Dès 1990, dans son ouvrage « The Fifth Branch. Science Advisers as Policymakers », elle distingue la notion de science règlementaire, dont elle propose l’analyse, comme domaine distinct de production scientifique. « Les lignes directrices et les normes techniques qui définissent ses normes de preuve sont négociées dans des espaces hybrides où interviennent aussi des logiques réglementaires et économiques. » Le travail de démarcation débuterait avec le rapport du National Research Council de 1983 (le fameux livre rouge), qui « [...] place l’expertise scientifique du côté de la science, conférant donc à l’évaluation des risques l’autorité culturelle de celle-ci ».

Sheila Jasanoff est aussi la fondatrice du Science and Democracy Network, d’où la question de l’interviewer sur la participation (sous-entendue des publics et des parties prenantes). Source de controverses régulières en France, où la participation peine à dépasser le stade d’alibi ou reste limitée à une compréhension instrumentale, elle rappelle que le terme participation était un « buzzword » déjà dans les années 1970. Dans le monde anglo-saxon et, plus particulièrement aux États-Unis, on lui préfère le terme « engagement citoyen » : « [D]ans ce cadre, l’engagement du public conditionne la capacité de problématisation, la capacité à revisiter/redéfinir le problème considéré ». « Ou bien aussi quand l’engagement du public cesse d’être un objet de réflexion critique et devient un outil au service de l’acceptation de la technique. Qui contrôle le futur ? Qui contrôle le droit d’imaginer ? Qui contrôle le discours ? » En somme, la question « dans quel monde nous souhaitons vivre ? » reste totalement occultée. « Il est essentiel d’explorer les dimensions normatives des sciences et des techniques en se défaisant tout d’abord de l’illusion de la neutralité de la technique. » Nous sommes loin ici de l’injonction à participer des pouvoirs publics français, généralement à des décisions élaborées par avance et sans tenir compte des rapports de domination et pouvoir dans lesquels elles s’inscrivent. Le débat pourrait s’ouvrir à des conceptions plurielles de la « vérité ». Sur ce point, l’auteure souligne que « [l]e terme post-vérité est trompeur car il repose sur plusieurs prémisses qui sont elles-mêmes fausses. [...], il laisse penser que, concernant des problèmes complexes, il y aurait une vérité unique, fondée sur les faits objectifs scientifiquement établis, et indépendante d’un système de valeurs. C’est méconnaître à la fois l’épistémologie mais aussi les pratiques de la science réglementaire ».

Commentaire

Devant l’importance du propos et sa résonance contre des conceptions empreintes de positivisme, façon Auguste Comte, encore largement répandues en France, pour ne pas trahir la pensée de S. Jasanoff, j’ai préféré recourir à de nombreuses citations directes.

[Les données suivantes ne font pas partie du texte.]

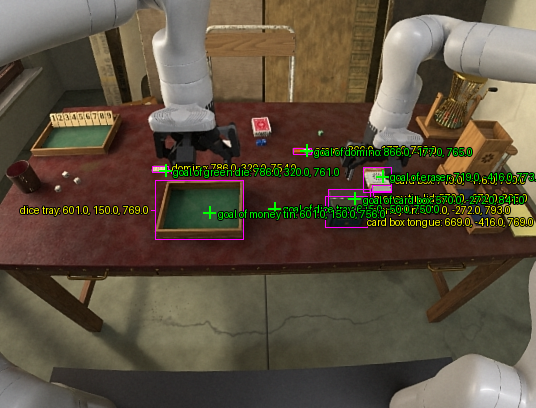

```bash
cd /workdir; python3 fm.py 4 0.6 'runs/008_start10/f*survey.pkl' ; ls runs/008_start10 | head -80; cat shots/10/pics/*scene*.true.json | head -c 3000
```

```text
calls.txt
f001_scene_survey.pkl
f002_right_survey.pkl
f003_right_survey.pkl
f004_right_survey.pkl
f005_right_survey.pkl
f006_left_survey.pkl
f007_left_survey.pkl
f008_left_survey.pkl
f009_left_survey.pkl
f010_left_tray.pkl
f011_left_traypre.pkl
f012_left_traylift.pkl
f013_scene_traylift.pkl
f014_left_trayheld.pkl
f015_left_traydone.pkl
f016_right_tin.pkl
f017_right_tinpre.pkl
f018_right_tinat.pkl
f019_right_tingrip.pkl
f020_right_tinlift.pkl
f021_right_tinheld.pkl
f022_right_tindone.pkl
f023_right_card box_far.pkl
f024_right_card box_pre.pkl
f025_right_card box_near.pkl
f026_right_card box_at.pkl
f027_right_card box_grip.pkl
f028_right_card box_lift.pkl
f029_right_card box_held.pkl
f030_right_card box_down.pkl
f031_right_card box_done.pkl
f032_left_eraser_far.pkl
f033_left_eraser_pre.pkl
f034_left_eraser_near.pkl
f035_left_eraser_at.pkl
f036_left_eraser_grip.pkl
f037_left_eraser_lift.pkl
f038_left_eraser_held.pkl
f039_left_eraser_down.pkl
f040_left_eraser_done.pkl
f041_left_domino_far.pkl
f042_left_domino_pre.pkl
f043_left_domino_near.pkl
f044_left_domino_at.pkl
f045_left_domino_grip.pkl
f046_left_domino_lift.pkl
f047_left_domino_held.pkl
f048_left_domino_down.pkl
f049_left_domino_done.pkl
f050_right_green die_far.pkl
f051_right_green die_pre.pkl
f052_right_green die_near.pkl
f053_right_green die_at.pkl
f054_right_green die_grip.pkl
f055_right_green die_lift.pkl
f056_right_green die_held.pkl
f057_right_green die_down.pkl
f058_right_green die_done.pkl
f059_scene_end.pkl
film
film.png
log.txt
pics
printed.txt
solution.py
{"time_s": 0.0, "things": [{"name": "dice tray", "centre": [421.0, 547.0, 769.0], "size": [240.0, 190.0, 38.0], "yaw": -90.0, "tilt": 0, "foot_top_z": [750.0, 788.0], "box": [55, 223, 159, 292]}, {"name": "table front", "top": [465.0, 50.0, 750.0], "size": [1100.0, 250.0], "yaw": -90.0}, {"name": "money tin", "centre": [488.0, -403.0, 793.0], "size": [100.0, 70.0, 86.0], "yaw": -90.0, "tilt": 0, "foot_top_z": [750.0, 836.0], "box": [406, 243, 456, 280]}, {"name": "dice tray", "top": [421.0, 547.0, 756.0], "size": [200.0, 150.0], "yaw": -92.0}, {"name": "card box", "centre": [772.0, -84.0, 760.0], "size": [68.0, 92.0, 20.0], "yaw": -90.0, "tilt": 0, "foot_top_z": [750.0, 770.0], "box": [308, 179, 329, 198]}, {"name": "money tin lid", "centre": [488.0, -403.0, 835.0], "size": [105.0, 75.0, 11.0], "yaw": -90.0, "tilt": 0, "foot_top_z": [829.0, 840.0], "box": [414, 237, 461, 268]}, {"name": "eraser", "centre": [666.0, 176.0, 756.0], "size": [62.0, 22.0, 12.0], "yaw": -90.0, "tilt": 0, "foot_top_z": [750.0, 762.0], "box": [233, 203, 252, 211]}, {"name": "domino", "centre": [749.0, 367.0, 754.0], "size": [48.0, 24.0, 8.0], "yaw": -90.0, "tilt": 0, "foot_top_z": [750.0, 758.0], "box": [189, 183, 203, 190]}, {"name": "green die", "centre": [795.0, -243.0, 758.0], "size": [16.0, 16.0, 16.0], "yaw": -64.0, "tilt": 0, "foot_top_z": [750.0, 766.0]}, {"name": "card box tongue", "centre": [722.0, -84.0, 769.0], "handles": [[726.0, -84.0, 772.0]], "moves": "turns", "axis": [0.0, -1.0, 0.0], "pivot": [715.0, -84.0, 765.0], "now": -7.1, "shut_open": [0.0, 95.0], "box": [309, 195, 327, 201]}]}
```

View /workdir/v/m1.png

Dans un contexte de crise de l’expertise institutionnelle3, contestée non pas par un « public » générique, mais bien par une partie du monde scientifique, ses travaux pourraient fournir des pistes de réflexion à des débats plus apaisés. J’espère avoir donné envie de prendre connaissance de son œuvre, par ailleurs très peu traduite en français.

N.B. J’attire l’attention du lecteur sur quelques difficultés liées à des choix de traduction et notamment le terme « agence », supposé représenter l’anglais « agency » ; il aurait été préférable d’offrir, comme alternative, celui de pouvoir d’agir, plus courant en France et au Québec.


Publication analysée :

* Jasanoff S, Joly PB. Sheila Jasanoff : au-delà de la société des risques, faire science en société. Natures Sciences Sociétés 2020 ; 27(4) : 452-9. Doi : 10.1051/nss/2020011

1 L’acronyme STS a été maintenu en français, comme sciences, technologies et société.

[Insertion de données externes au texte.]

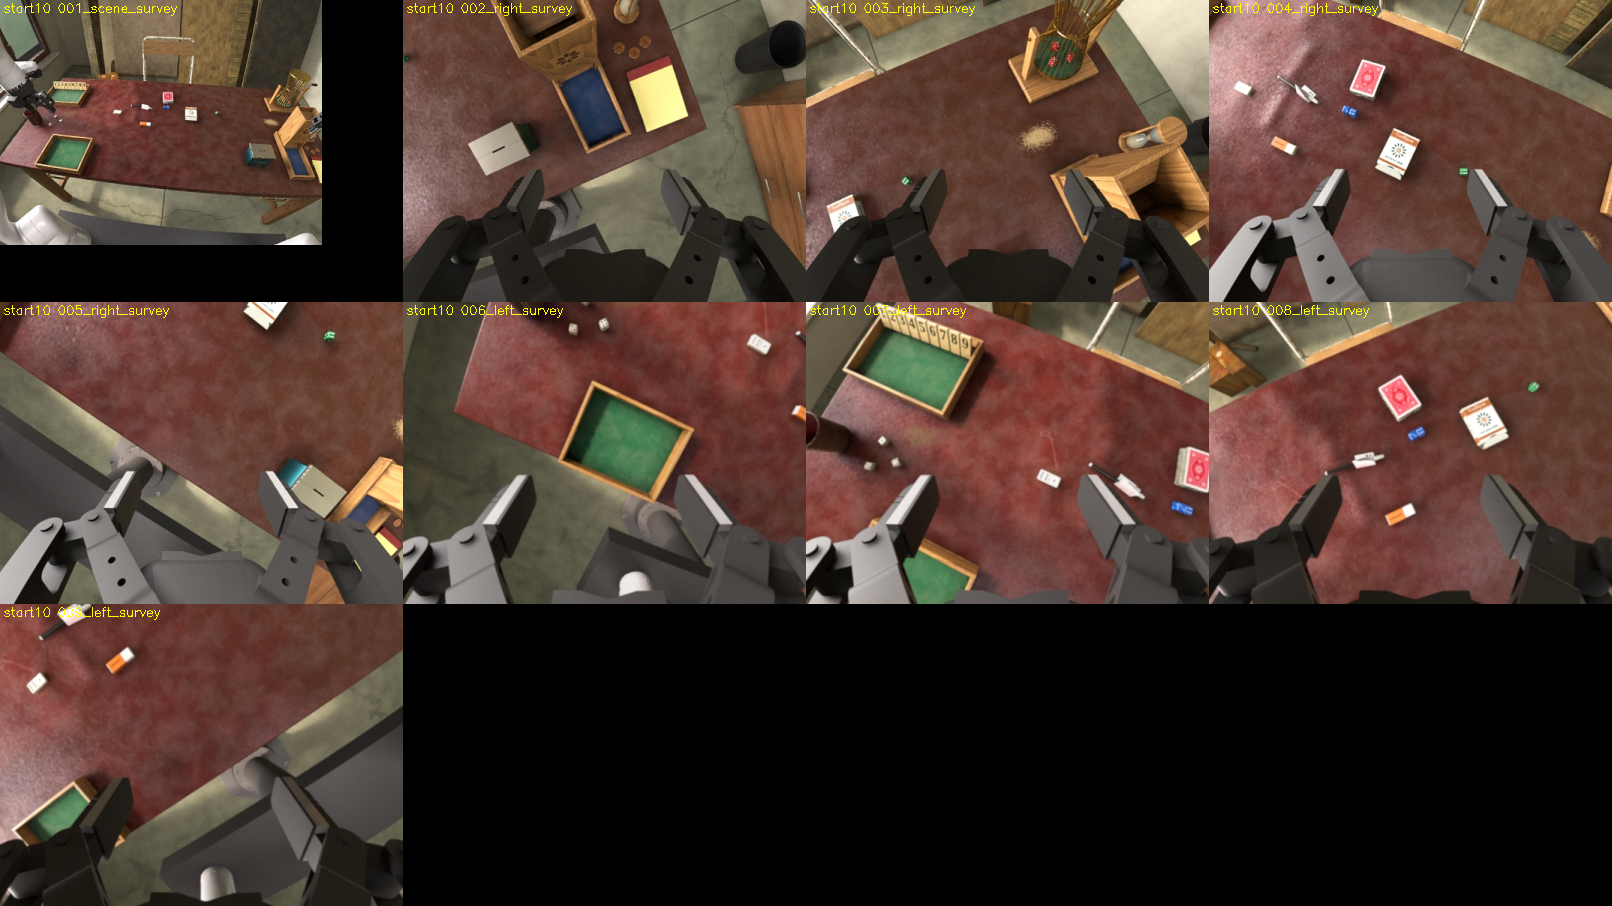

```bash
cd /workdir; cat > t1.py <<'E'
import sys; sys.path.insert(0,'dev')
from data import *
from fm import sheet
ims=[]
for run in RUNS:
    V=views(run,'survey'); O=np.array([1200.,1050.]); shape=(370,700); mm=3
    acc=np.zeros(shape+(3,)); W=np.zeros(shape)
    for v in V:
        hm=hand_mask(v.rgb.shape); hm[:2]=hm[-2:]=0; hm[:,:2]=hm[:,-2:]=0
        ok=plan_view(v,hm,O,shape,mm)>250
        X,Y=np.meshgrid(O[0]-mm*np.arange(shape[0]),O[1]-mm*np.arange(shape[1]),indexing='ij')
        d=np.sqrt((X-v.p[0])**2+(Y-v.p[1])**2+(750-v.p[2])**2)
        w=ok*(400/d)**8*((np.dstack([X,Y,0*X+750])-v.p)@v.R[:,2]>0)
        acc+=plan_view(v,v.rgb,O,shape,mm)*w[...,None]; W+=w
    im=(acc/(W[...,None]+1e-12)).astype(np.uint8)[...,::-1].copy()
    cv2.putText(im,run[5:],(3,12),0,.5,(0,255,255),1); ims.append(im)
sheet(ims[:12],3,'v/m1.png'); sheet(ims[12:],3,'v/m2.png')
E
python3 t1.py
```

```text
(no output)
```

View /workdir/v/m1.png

2 Ouvrage publié en 1986, peu de temps avant la catastrophe de Tchernobyl ; sa thèse concernant une nouvelle phase de la modernité a eu un grand retentissement.

3 Je fais référence à un récent communiqué de l’Agence nationale de sécurité sanitaire de l’alimentation, de l’environnement et du travail (Anses) dans les suites du retrait d’un consortium chargé de l’expertise sur la cancerogénicité du glyphosate.